ベンチャーを「軽い儲け話」と見ない仕事観
マルコ・ポーロ合同会社の仕事は、ベンチャーを「若者の軽い儲け話」とみなす通俗的なイメージと対極にあります。代表・黒坂が前提に置くのは、「社会課題に本気で挑む経営者かどうか」という一点です。
ビジネスモデルの斬新さやバリュエーションより、起業理念と社会的使命をどれだけ腹落ちさせて語れるかを重視します。そのうえで、IPOや資本政策、ガバナンス体制を「理念実現のための仕組み」として設計していく。
派手さよりも、法律・会計・会社法を踏まえた地道な基盤づくりに向き合う姿勢が求められます。
「羅針盤」として社長の覚悟を支える伴走
黒坂が繰り返し口にするキーワードが「社長の覚悟」です。IPOプロジェクトは、審査対応や内部統制整備など、途中で何度も「やめたくなる局面」が訪れます。そのときにブレない軸を持てるかが成否を分けます。
マルコ・ポーロの役割は、その覚悟を試す“試験官”ではなく、荒波の中で針路を示す「羅針盤」。
・どこまでリスクを取るか
・いつどのタイミングで上場を目指すか
・上場後に守りたい文化は何か
といった対話を重ね、意思決定を支えるパートナーとして寄り添います。
関西発・資本政策とガバナンスの専門家として成長する
同社の大きな特徴は、関西を拠点に「資本政策×ガバナンス」に特化している点です。大都市圏でもこの領域を専門にできるプレイヤーは限られており、関西ではなお希少な存在です。
実務は、株主構成の設計、ストックオプション、監査役・内部監査機能の立ち上げなど、企業価値を左右するコア領域が中心。加えて、ベンチャー監査役の会や「ないかんMeetup」などのコミュニティ運営にも関われます。

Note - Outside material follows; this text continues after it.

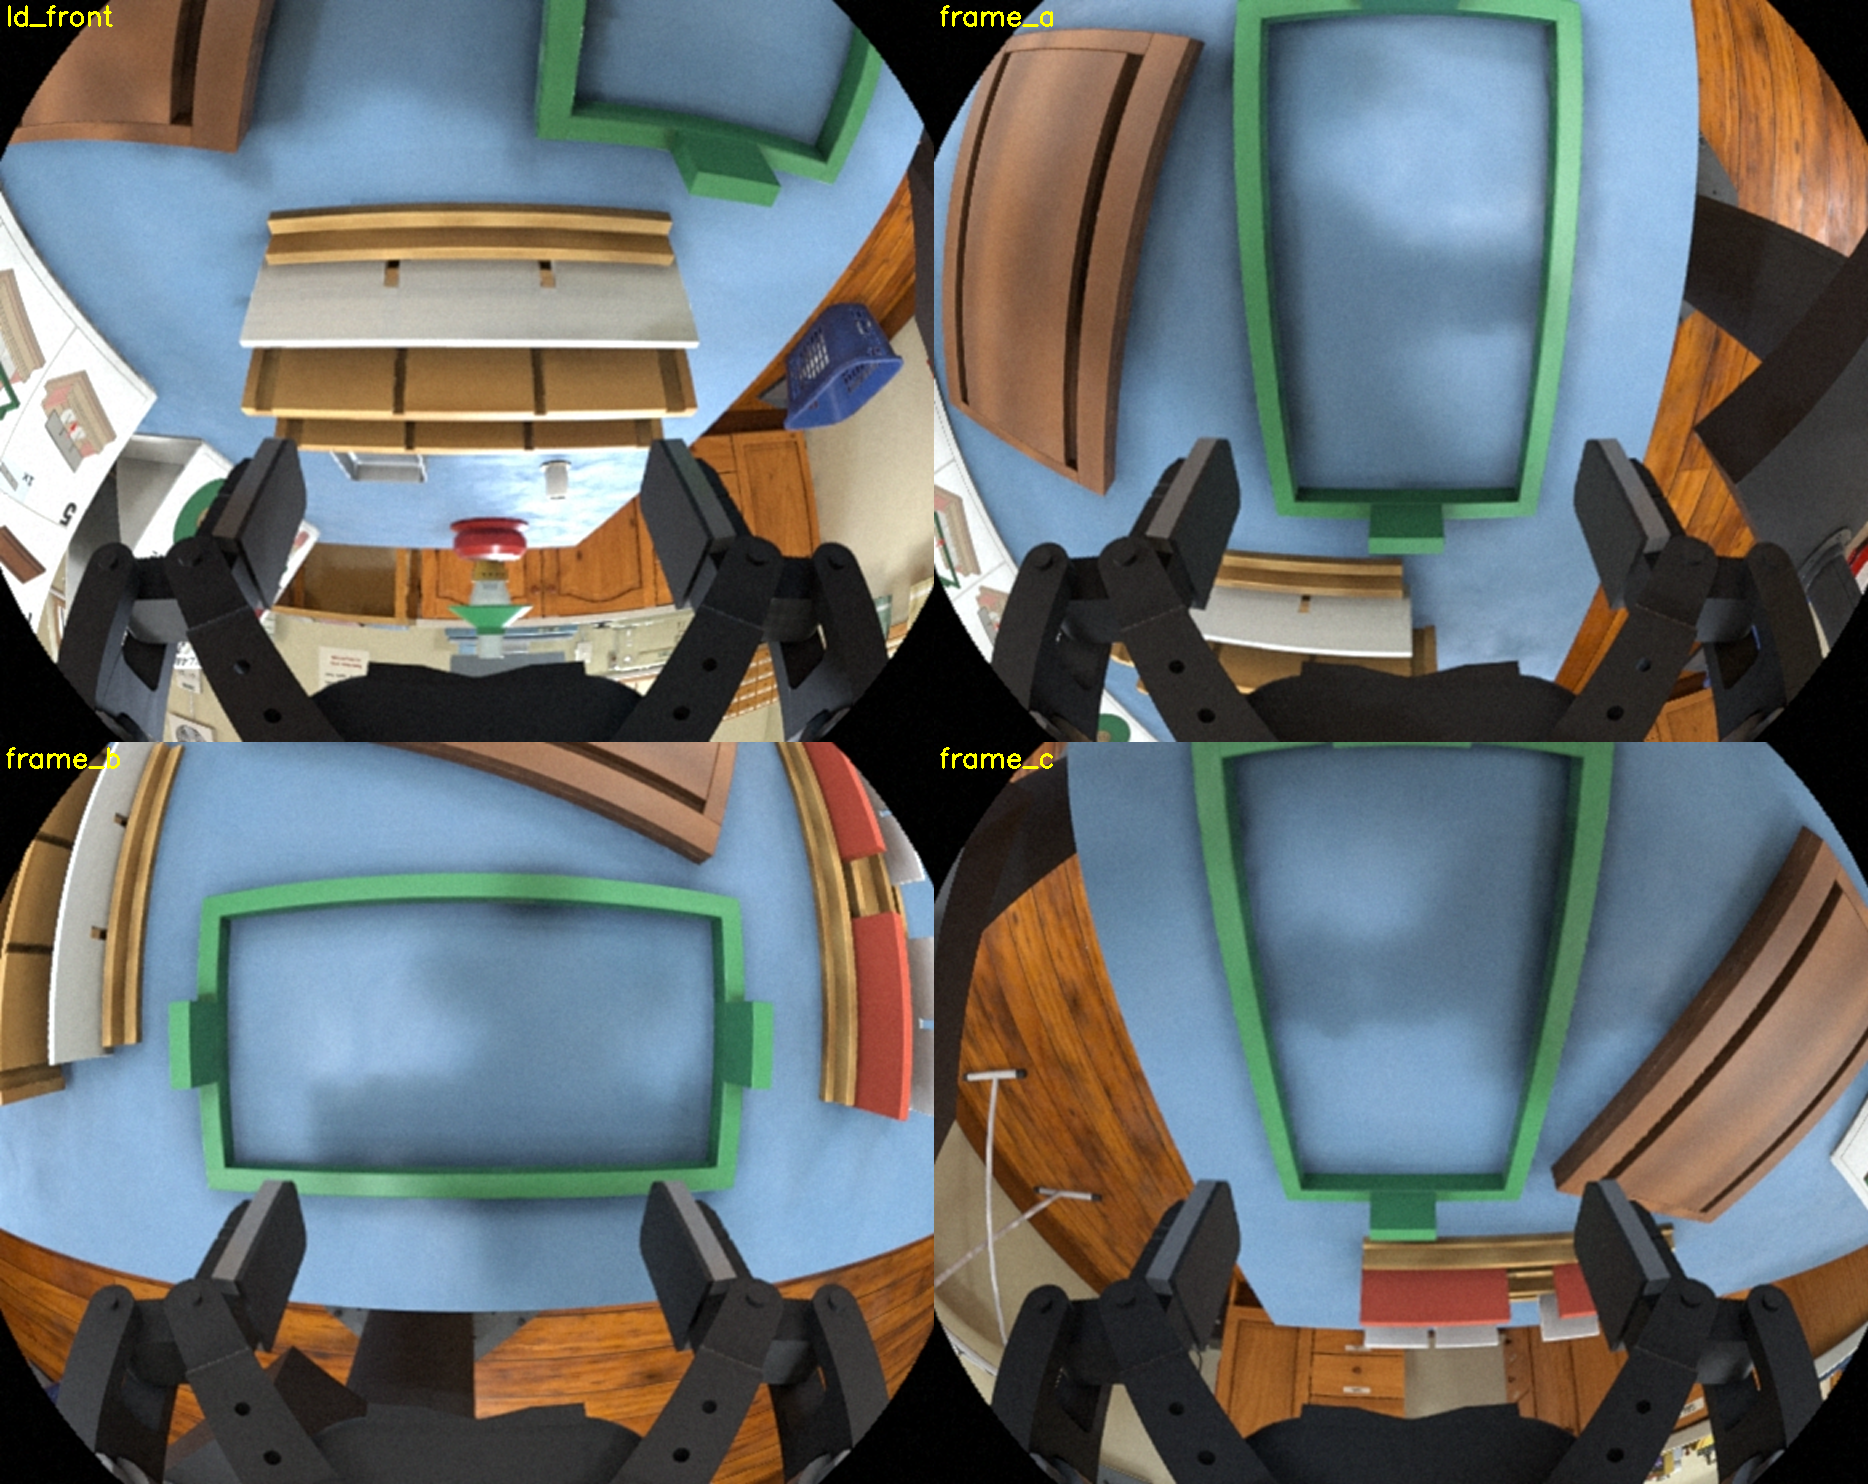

金融・法務・会計のバックグラウンドを軸に、「攻めと守りの両方が語れる人材」へと成長できる環境です。
印象的だったプロジェクト事例と学び
黒坂が印象に残っているのは、「スピード成長」と「統制の遅れ」が同時に進んでいた関西ベンチャーの案件です。売上は急伸する一方で、権限規程も稟議フローも未整備。上場準備どころか、内部不正のリスクすら抱えていました。
そこで、社長と向き合い、「どんな会社として上場企業になりたいのか」を言語化する対話から着手。覚悟が定まると、監査役の採用、内部監査体制、資本政策の見直しが一気に進みました。
単に「チェックリストを埋める」のではなく、経営者の世界観に紐づけてガバナンスを組み立てる難しさと面白さが凝縮された案件でした。
フィットしやすい価値観・志向性
マルコ・ポーロで力を発揮しやすいのは、次のような価値観を持つ人です。
・「表のキラキラ」より、裏側の仕組みづくりに興味がある
・制度やルールを“縛るため”ではなく、企業価値を高める仕掛けとして捉えられる
・経営者と本音で対話し、ときに耳の痛いことも伝えられる
・法務・会計などの知識を、現場の判断に落とし込みたい
逆に、「手触りのある現場」よりも、机上での分析だけを好む志向だとギャップが生じやすい環境です。
未経験から参画するために意識したいこと
IPOやガバナンスの実務経験がなくても、黒坂は「基礎理解と覚悟があれば伸びる」と話します。求められるのは、
・会社法や金融商品取引法などの基本を自ら学ぶ姿勢
・数字と契約書を苦手分野にしない覚悟
・ベンチャー経営のリアルを、綺麗事抜きで受け止める柔軟性
などです。
また、「すべてのベンチャーはIPOを目指すべき」という発想をいったん脇に置き、IPOを戦略的な手段として冷静に評価できる視点も、早い段階から意識しておくとキャッチアップがスムーズになります。
面談で伝えたいポイントと次の一歩
黒坂との面談で重視されるのは、スキルよりも「何を大切に働きたいか」です。例えば、
・どんな社会課題に関心があるのか
・ベンチャーのどの瞬間に一番ワクワクするのか
・自分のキャリアを通じて、どんな経営者を支えたいか
といった問いへの自分なりの答えを準備しておくと、対話が深まりやすくなります。
イベントや勉強会への参加、コミュニティでの情報交換を通じて、「ベンチャーの裏側」に触れてみることが、次の一歩を考えるうえでの実践的な入口になるはずです。